True Colors Film Festivalのオンライン上映にて観賞。2020年アメリカ制作、エリス・スタインバーグ、ジョシュ・クリーグマン、エリ・デスプレス監督。

アメリカ自由人権協会(ACLU)がトランプ政権相手に起こしてきた多くの訴訟のうちの4件を通じて弁護士の闘いを追うドキュメンタリー。前世紀の言葉で言えば「ゴキゲン」な冒頭から弁護士達によるオフィスの「ツアー」など明るく楽しい雰囲気で進む。時折挿入される非・仕事場面には、いいところを捉えたというよりいつもこんなふうなんだろうな、こういう人なんだろうなと思わせられる。模擬裁判(教員的には模擬授業じゃなく研究授業を思い出させる場面)を経て4人は最後弁論へ。それは終わりなき闘いの途中である。

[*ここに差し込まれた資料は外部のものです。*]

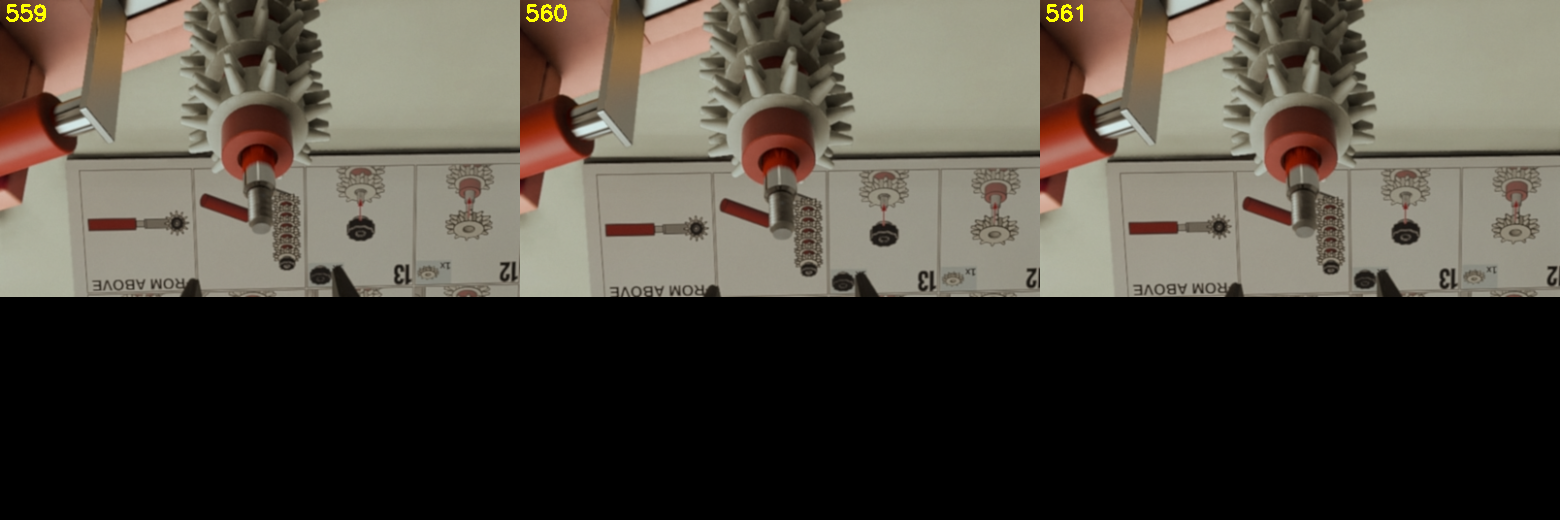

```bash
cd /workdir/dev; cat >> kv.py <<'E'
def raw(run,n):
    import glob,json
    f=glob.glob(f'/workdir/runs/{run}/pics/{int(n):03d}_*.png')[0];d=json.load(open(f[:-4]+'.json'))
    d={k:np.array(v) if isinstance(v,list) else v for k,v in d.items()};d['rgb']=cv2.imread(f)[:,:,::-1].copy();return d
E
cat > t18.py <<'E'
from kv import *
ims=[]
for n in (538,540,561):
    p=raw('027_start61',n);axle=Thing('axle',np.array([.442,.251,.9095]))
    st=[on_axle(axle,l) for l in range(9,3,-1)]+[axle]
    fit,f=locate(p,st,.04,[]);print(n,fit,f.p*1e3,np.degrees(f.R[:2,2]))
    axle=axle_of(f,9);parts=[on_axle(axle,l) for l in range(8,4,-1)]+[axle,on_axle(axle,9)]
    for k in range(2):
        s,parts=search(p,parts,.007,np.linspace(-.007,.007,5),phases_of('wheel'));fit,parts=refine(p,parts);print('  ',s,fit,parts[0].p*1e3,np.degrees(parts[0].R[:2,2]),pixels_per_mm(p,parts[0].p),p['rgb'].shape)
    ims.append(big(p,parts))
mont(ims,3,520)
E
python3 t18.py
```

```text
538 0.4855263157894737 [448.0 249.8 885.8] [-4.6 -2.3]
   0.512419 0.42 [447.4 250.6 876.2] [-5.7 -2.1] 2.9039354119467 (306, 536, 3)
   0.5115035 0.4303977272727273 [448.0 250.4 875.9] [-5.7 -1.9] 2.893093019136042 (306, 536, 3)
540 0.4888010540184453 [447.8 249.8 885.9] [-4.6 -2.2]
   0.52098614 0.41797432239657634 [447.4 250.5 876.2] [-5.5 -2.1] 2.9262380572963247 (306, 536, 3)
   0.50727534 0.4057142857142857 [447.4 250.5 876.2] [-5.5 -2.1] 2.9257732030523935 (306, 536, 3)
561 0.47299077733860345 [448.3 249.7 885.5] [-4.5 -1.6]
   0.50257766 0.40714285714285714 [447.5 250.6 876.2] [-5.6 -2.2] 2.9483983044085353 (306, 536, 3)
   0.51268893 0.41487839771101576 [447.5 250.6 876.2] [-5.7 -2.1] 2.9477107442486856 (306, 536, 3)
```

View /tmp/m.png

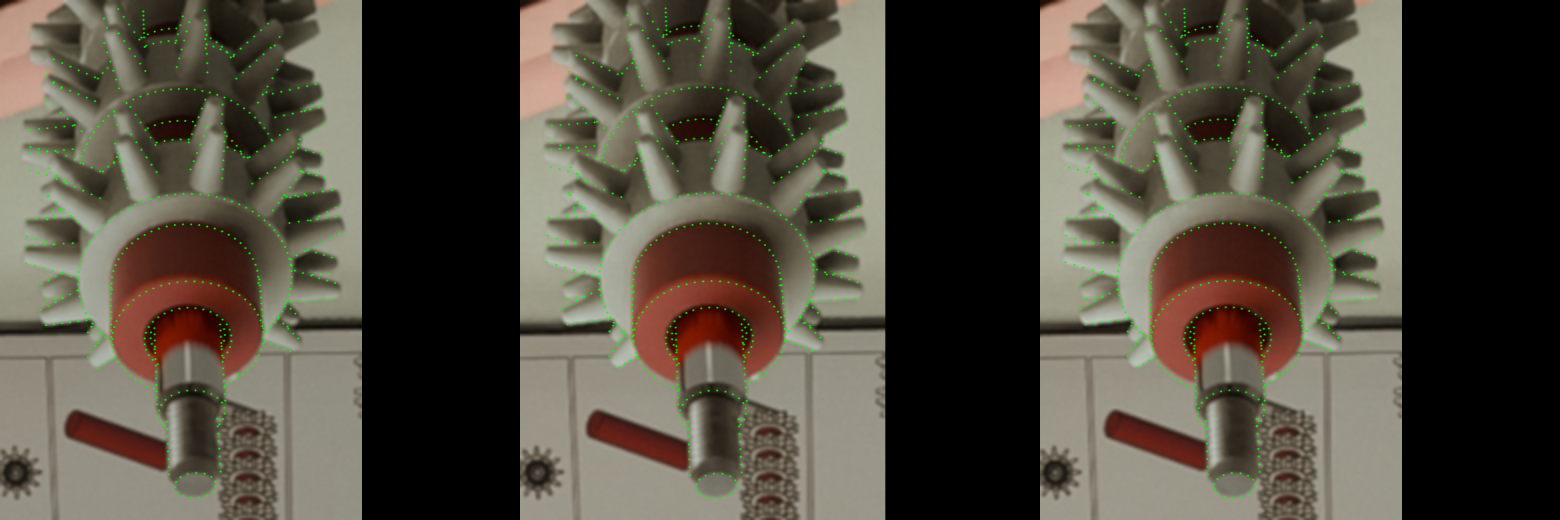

前日同映画祭で見た「Listen」と同じく、ここでも「時間との勝負」がなされている。中絶が許可される期間を過ぎてしまうおそれがある、20分後に飛行機に乗せられてしまうなど、勝負しなければならないのは勿論国と闘う側である。少女の「命を救ってもらった気がした」との言葉からは、妊娠とはまず当人の命の問題であるという当たり前のことが再確認できる(…のになぜ当事者じゃない者にそれを管理する権利があると思っているのか、と担当弁護士も口にする)。選挙に関する訴訟は期限が次の選挙までと明確なため手早く進むと聞くと、素人としてはやれば出来るんじゃないかと思ってしまう。

トランスジェンダーである弁護士が言うには「ぼくが弁護士になった頃は業界にトランスジェンダーが殆どいなかったから色々なことをやらなきゃならず、テレビ番組に出たり後輩のトランスの弁護士への研修を頼まれたりとかね、だからくそみたいな言いがかりへの訴訟スキルを学ぶ時間なんて無かった」。自分自身のアイデンティティが訴訟の争点になっている側の人間が主張を通すのはとても難しいから、入隊禁止令の訴訟はシスジェンダーの君に任せた方が楽だと彼は同僚に言うのだ。

シャーロッツビルの事件に話が至る前に、「権利とは誰でもその権利を行使できると約束するものです、ACLUの人間が全員それに賛成しているわけではありませんが」とのリーガルディレクターの言葉が入る。事件後には「公式にも非公式にも何度も会議が行われた」そうで、作中取り上げられる意見も様々である。ここに、葉書から電話、メールとあらゆるルートで送られてくるヘイトスピーチを「ネガティブなものも見ないと世界が狭くなる」と受け入れる姿勢やら先のトランスジェンダーの彼の言葉やらが結びついてくる。よいドキュメンタリーとは、今映っているこの人は先に見たあの人だ、とつくづく思わせられる映画だと私は思うんだけど、これも確かにそうだった。